Oscil.h

/*
 * Oscil.h
 *
 * Oscil.h owes much to AF_precision_synthesis.pde, 2009, Adrian Freed.
 *
 * This file is part of Mozzi.
 *
 * Copyright 20009 Arian Freed
 * Copyright 2012-2024 Tim Barrass and the Mozzi Team
 *
 * Mozzi is licensed under the GNU Lesser General Public Licence (LGPL) Version 2.1 or later.
 *
 */
 
 
#ifndef OSCIL_H_
#define OSCIL_H_
 
#include "Arduino.h"
#include "MozziHeadersOnly.h"
#include "mozzi_fixmath.h"
#include "FixMath.h"
#include "mozzi_pgmspace.h"
 
#ifdef OSCIL_DITHER_PHASE
#include "mozzi_rand.h"
#endif
 
// fractional bits for oscillator index precision
#define OSCIL_F_BITS 16
#define OSCIL_F_BITS_AS_MULTIPLIER 65536
 
// phmod_proportion is an 15n16 fixed-point number
#define OSCIL_PHMOD_BITS 16
 
/**
Oscil plays a wavetable, cycling through the table to generate an audio or
control signal. The frequency of the signal can be set or changed with
setFreq(), and the output of an Oscil can be produced with next() for a simple
cycling oscillator, or atIndex() for a particular sample in the table.
@tparam NUM_TABLE_CELLS This is defined in the table ".h" file the Oscil will be
using. It's important that it's a power of 2, and either a literal number (eg. "8192") or a
defined macro, rather than a const or int, for the Oscil to run fast enough.
@tparam UPDATE_RATE This will be MOZZI_AUDIO_RATE if the Oscil is updated in
updateAudio(), or MOZZI_CONTROL_RATE if it's updated each time updateControl() is
called. It could also be a fraction of MOZZI_CONTROL_RATE if you are doing some kind
of cyclic updating in updateControl(), for example, to spread out the processor load.

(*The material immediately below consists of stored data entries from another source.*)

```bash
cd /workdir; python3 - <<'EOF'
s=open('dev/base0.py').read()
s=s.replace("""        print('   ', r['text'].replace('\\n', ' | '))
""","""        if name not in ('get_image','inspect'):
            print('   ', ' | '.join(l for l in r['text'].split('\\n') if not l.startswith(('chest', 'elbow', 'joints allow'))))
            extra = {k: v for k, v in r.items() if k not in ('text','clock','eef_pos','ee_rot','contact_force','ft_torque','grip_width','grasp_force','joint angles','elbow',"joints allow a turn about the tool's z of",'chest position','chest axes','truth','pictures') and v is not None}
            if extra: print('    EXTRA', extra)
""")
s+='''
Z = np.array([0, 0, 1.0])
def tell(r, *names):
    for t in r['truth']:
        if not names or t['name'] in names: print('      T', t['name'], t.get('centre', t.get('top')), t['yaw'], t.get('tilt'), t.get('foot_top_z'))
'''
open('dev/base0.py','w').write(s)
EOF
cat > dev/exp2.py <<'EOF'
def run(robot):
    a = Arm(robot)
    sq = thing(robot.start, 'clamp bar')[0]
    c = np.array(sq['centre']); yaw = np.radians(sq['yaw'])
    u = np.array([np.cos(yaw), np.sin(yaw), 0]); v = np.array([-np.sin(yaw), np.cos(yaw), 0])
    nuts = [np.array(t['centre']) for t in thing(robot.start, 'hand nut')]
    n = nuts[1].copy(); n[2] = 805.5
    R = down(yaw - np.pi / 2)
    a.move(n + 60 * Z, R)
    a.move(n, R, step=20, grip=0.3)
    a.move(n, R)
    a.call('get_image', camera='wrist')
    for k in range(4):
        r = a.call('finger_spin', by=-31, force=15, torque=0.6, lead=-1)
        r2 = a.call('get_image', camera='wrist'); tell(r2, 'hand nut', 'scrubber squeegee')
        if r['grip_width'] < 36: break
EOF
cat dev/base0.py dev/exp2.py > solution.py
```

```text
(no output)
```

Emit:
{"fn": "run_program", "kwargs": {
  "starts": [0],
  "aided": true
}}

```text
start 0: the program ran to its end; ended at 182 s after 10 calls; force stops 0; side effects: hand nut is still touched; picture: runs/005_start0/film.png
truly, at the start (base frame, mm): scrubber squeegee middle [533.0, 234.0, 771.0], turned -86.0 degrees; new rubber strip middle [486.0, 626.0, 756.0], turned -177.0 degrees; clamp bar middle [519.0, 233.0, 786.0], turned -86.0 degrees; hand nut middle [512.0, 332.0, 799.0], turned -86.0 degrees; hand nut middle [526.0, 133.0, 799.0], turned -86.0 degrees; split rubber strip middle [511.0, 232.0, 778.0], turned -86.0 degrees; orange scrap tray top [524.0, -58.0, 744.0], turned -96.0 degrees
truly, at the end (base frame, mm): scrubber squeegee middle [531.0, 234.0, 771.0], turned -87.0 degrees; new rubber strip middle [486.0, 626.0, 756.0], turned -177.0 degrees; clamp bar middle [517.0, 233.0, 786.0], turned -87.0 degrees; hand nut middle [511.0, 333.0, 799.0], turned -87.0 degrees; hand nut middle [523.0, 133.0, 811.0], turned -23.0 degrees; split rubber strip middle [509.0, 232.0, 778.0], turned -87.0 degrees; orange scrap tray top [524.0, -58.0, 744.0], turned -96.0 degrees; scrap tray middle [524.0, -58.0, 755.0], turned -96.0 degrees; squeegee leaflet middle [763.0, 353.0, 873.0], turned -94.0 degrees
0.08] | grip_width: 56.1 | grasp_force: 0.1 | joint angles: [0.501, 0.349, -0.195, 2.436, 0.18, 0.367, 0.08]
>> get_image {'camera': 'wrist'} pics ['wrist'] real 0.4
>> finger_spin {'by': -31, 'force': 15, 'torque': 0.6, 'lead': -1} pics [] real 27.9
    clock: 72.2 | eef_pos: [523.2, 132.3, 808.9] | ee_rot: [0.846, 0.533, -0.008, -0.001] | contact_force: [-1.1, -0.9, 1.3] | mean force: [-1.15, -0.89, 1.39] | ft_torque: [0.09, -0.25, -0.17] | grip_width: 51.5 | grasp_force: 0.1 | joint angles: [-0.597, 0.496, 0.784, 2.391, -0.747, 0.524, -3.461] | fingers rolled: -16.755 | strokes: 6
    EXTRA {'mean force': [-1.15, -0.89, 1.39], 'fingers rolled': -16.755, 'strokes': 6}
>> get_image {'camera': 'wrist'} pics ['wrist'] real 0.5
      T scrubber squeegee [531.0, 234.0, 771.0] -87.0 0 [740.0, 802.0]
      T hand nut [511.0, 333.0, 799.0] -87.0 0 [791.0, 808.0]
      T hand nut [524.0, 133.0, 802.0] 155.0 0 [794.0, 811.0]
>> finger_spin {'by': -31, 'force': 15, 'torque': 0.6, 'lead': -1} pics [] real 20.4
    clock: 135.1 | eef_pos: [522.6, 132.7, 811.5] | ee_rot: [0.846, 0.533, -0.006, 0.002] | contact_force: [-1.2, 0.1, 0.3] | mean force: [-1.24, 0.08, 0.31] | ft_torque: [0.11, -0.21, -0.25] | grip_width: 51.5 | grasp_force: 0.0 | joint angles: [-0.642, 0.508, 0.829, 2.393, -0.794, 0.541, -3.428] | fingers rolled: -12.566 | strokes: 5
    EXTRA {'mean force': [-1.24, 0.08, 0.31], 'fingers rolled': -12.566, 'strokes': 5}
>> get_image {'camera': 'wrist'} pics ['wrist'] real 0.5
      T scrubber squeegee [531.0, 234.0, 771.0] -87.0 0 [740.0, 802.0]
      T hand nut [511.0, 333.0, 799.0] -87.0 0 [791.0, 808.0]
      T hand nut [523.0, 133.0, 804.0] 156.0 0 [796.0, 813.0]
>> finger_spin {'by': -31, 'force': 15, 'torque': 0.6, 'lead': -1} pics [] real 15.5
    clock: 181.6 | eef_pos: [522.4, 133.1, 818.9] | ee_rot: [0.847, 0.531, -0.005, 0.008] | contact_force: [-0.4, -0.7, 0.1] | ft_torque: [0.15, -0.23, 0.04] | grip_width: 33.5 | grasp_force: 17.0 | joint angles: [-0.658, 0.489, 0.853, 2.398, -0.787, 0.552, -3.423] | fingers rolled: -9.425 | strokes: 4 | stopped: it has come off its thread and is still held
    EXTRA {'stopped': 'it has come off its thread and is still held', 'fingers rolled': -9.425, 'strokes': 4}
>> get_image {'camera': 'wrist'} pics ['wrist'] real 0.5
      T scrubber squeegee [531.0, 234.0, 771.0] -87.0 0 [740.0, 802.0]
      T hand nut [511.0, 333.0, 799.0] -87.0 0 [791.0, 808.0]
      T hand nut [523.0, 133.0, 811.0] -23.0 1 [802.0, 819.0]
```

@todo Use conditional compilation to optimise setFreq() variations for different table
sizes.
@note If you #define OSCIL_DITHER_PHASE before you #include <Oscil.h>,
the phase increments will be dithered, which reduces spurious frequency spurs
in the audio output, at the cost of some extra processing and memory.
@section int8_t2mozzi
Converting soundfiles for Mozzi
There is a python script called char2mozzi.py in the Mozzi/python folder.
The usage is:
char2mozzi.py infilename outfilename tablename samplerate
*/
//template <unsigned int NUM_TABLE_CELLS, unsigned int UPDATE_RATE, bool DITHER_PHASE=false>
template <uint16_t NUM_TABLE_CELLS, uint16_t UPDATE_RATE>
class Oscil
{
 
 
public:
    /** Constructor.
    @param TABLE_NAME the name of the array the Oscil will be using. This
    can be found in the table ".h" file if you are using a table made for
    Mozzi by the int8_t2mozzi.py python script in Mozzi's python
    folder.*/
    Oscil(const int8_t * TABLE_NAME):table(TABLE_NAME)
    {}
 
 
    /** Constructor.
    Declare an Oscil with template TABLE_NUM_CELLS and UPDATE_RATE
    parameters, without specifying a particular wave table for it to play.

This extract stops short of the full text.